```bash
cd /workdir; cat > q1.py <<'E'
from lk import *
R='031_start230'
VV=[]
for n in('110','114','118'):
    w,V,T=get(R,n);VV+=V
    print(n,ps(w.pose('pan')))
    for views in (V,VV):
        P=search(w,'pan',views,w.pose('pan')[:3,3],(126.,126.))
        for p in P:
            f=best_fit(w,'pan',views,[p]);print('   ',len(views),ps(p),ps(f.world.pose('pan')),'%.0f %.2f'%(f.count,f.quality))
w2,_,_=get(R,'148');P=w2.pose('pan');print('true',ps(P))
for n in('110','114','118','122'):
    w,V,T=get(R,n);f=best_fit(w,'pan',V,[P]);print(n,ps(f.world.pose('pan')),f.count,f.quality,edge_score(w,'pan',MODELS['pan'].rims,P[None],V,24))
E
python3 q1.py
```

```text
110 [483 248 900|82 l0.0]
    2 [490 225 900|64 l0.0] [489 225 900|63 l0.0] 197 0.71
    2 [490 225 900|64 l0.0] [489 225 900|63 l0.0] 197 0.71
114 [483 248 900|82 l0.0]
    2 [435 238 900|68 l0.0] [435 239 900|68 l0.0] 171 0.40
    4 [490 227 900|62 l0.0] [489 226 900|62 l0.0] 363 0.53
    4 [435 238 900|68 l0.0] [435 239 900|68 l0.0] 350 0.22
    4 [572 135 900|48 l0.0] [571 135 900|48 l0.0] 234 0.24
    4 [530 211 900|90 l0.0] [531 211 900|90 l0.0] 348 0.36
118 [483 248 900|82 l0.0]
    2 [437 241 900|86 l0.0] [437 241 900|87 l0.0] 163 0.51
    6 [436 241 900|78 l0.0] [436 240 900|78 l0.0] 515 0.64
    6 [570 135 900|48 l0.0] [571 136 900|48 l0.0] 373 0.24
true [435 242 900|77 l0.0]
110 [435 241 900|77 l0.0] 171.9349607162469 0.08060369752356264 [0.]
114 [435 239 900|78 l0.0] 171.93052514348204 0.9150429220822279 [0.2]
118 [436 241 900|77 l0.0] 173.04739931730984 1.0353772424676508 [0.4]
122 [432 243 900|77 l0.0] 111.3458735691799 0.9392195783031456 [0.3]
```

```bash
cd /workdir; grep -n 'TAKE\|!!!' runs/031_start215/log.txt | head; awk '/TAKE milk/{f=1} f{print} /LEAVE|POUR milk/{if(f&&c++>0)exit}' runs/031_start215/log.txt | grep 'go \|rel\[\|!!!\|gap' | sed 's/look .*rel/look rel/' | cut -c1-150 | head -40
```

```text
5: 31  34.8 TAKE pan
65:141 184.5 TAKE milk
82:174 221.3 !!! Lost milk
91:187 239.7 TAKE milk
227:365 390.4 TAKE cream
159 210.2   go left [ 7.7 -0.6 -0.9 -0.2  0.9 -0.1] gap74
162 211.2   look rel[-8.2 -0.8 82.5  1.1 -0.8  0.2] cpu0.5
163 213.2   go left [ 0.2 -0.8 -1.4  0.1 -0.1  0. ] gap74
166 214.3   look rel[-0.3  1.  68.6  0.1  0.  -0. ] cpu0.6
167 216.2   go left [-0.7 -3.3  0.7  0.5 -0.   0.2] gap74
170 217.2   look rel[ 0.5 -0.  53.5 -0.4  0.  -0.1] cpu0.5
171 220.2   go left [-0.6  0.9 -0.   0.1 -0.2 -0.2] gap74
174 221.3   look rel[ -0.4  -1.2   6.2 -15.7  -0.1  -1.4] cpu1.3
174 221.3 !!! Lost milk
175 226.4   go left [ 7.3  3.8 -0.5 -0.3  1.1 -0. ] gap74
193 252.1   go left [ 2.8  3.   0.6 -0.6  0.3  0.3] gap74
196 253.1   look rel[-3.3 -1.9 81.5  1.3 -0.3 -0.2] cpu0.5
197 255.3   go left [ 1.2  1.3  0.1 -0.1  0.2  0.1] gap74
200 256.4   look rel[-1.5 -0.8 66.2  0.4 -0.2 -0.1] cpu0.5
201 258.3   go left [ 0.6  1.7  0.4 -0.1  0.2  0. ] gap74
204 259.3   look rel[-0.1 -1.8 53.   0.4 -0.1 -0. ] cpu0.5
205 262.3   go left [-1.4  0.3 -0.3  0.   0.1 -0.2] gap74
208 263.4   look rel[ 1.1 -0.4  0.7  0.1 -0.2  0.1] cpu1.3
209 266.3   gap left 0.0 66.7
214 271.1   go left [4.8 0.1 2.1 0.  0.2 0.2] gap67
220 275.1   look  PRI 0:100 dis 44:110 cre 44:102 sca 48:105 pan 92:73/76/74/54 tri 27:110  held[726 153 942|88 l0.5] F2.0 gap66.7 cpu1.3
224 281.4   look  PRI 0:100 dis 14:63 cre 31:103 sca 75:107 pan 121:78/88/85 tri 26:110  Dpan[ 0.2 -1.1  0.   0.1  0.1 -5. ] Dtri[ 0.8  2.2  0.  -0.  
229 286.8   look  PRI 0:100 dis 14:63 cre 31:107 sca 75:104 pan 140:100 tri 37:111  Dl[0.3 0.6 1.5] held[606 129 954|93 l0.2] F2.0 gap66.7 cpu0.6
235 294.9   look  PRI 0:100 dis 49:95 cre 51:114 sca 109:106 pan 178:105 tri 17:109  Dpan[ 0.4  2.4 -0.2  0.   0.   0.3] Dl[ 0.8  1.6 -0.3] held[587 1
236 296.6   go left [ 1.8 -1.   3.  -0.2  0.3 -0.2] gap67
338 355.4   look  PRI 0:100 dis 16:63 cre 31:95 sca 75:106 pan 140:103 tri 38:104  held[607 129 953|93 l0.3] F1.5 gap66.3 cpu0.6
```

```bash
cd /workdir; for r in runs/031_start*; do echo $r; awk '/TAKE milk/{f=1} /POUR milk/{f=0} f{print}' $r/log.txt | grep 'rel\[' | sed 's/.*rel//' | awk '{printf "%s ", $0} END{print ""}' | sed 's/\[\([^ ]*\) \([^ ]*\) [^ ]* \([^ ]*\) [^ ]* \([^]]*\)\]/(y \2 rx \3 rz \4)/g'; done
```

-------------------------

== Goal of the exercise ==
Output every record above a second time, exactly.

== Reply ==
```bash
cd /workdir; cat > q1.py <<'E'
from lk import *
R='031_start230'
VV=[]
for n in('110','114','118'):
    w,V,T=get(R,n);VV+=V
    print(n,ps(w.pose('pan')))
    for views in (V,VV):
        P=search(w,'pan',views,w.pose('pan')[:3,3],(126.,126.))
        for p in P:
            f=best_fit(w,'pan',views,[p]);print('   ',len(views),ps(p),ps(f.world.pose('pan')),'%.0f %.2f'%(f.count,f.quality))
w2,_,_=get(R,'148');P=w2.pose('pan');print('true',ps(P))
for n in('110','114','118','122'):
    w,V,T=get(R,n);f=best_fit(w,'pan',V,[P]);print(n,ps(f.world.pose('pan')),f.count,f.quality,edge_score(w,'pan',MODELS['pan'].rims,P[None],V,24))
E
python3 q1.py
```

```text
110 [483 248 900|82 l0.0]
    2 [490 225 900|64 l0.0] [489 225 900|63 l0.0] 197 0.71
    2 [490 225 900|64 l0.0] [489 225 900|63 l0.0] 197 0.71
114 [483 248 900|82 l0.0]
    2 [435 238 900|68 l0.0] [435 239 900|68 l0.0] 171 0.40
    4 [490 227 900|62 l0.0] [489 226 900|62 l0.0] 363 0.53
    4 [435 238 900|68 l0.0] [435 239 900|68 l0.0] 350 0.22
    4 [572 135 900|48 l0.0] [571 135 900|48 l0.0] 234 0.24
    4 [530 211 900|90 l0.0] [531 211 900|90 l0.0] 348 0.36
118 [483 248 900|82 l0.0]
    2 [437 241 900|86 l0.0] [437 241 900|87 l0.0] 163 0.51
    6 [436 241 900|78 l0.0] [436 240 900|78 l0.0] 515 0.64
    6 [570 135 900|48 l0.0] [571 136 900|48 l0.0] 373 0.24
true [435 242 900|77 l0.0]
110 [435 241 900|77 l0.0] 171.9349607162469 0.08060369752356264 [0.]
114 [435 239 900|78 l0.0] 171.93052514348204 0.9150429220822279 [0.2]
118 [436 241 900|77 l0.0] 173.04739931730984 1.0353772424676508 [0.4]
122 [432 243 900|77 l0.0] 111.3458735691799 0.9392195783031456 [0.3]
```

```bash
cd /workdir; grep -n 'TAKE\|!!!' runs/031_start215/log.txt | head; awk '/TAKE milk/{f=1} f{print} /LEAVE|POUR milk/{if(f&&c++>0)exit}' runs/031_start215/log.txt | grep 'go \|rel\[\|!!!\|gap' | sed 's/look .*rel/look rel/' | cut -c1-150 | head -40
```

```text
5: 31  34.8 TAKE pan
65:141 184.5 TAKE milk
82:174 221.3 !!! Lost milk
91:187 239.7 TAKE milk
227:365 390.4 TAKE cream
159 210.2   go left [ 7.7 -0.6 -0.9 -0.2  0.9 -0.1] gap74
162 211.2   look rel[-8.2 -0.8 82.5  1.1 -0.8  0.2] cpu0.5
163 213.2   go left [ 0.2 -0.8 -1.4  0.1 -0.1  0. ] gap74
166 214.3   look rel[-0.3  1.  68.6  0.1  0.  -0. ] cpu0.6
167 216.2   go left [-0.7 -3.3  0.7  0.5 -0.   0.2] gap74
170 217.2   look rel[ 0.5 -0.  53.5 -0.4  0.  -0.1] cpu0.5
171 220.2   go left [-0.6  0.9 -0.   0.1 -0.2 -0.2] gap74
174 221.3   look rel[ -0.4  -1.2   6.2 -15.7  -0.1  -1.4] cpu1.3
174 221.3 !!! Lost milk
175 226.4   go left [ 7.3  3.8 -0.5 -0.3  1.1 -0. ] gap74
193 252.1   go left [ 2.8  3.   0.6 -0.6  0.3  0.3] gap74
196 253.1   look rel[-3.3 -1.9 81.5  1.3 -0.3 -0.2] cpu0.5
197 255.3   go left [ 1.2  1.3  0.1 -0.1  0.2  0.1] gap74
200 256.4   look rel[-1.5 -0.8 66.2  0.4 -0.2 -0.1] cpu0.5
201 258.3   go left [ 0.6  1.7  0.4 -0.1  0.2  0. ] gap74
204 259.3   look rel[-0.1 -1.8 53.   0.4 -0.1 -0. ] cpu0.5
205 262.3   go left [-1.4  0.3 -0.3  0.   0.1 -0.2] gap74
208 263.4   look rel[ 1.1 -0.4  0.7  0.1 -0.2  0.1] cpu1.3
209 266.3   gap left 0.0 66.7
214 271.1   go left [4.8 0.1 2.1 0.  0.2 0.2] gap67
220 275.1   look  PRI 0:100 dis 44:110 cre 44:102 sca 48:105 pan 92:73/76/74/54 tri 27:110  held[726 153 942|88 l0.5] F2.0 gap66.7 cpu1.3
224 281.4   look  PRI 0:100 dis 14:63 cre 31:103 sca 75:107 pan 121:78/88/85 tri 26:110  Dpan[ 0.2 -1.1  0.   0.1  0.1 -5. ] Dtri[ 0.8  2.2  0.  -0.  
229 286.8   look  PRI 0:100 dis 14:63 cre 31:107 sca 75:104 pan 140:100 tri 37:111  Dl[0.3 0.6 1.5] held[606 129 954|93 l0.2] F2.0 gap66.7 cpu0.6
235 294.9   look  PRI 0:100 dis 49:95 cre 51:114 sca 109:106 pan 178:105 tri 17:109  Dpan[ 0.4  2.4 -0.2  0.   0.   0.3] Dl[ 0.8  1.6 -0.3] held[587 1
236 296.6   go left [ 1.8 -1.   3.  -0.2  0.3 -0.2] gap67
338 355.4   look  PRI 0:100 dis 16:63 cre 31:95 sca 75:106 pan 140:103 tri 38:104  held[607 129 953|93 l0.3] F1.5 gap66.3 cpu0.6
```

```bash
cd /workdir; for r in runs/031_start*; do echo $r; awk '/TAKE milk/{f=1} /POUR milk/{f=0} f{print}' $r/log.txt | grep 'rel\[' | sed 's/.*rel//' | awk '{printf "%s ", $0} END{print ""}' | sed 's/\[\([^ ]*\) \([^ ]*\) [^ ]* \([^ ]*\) [^ ]* \([^]]*\)\]/(y \2 rx \3 rz \4)/g'; done
```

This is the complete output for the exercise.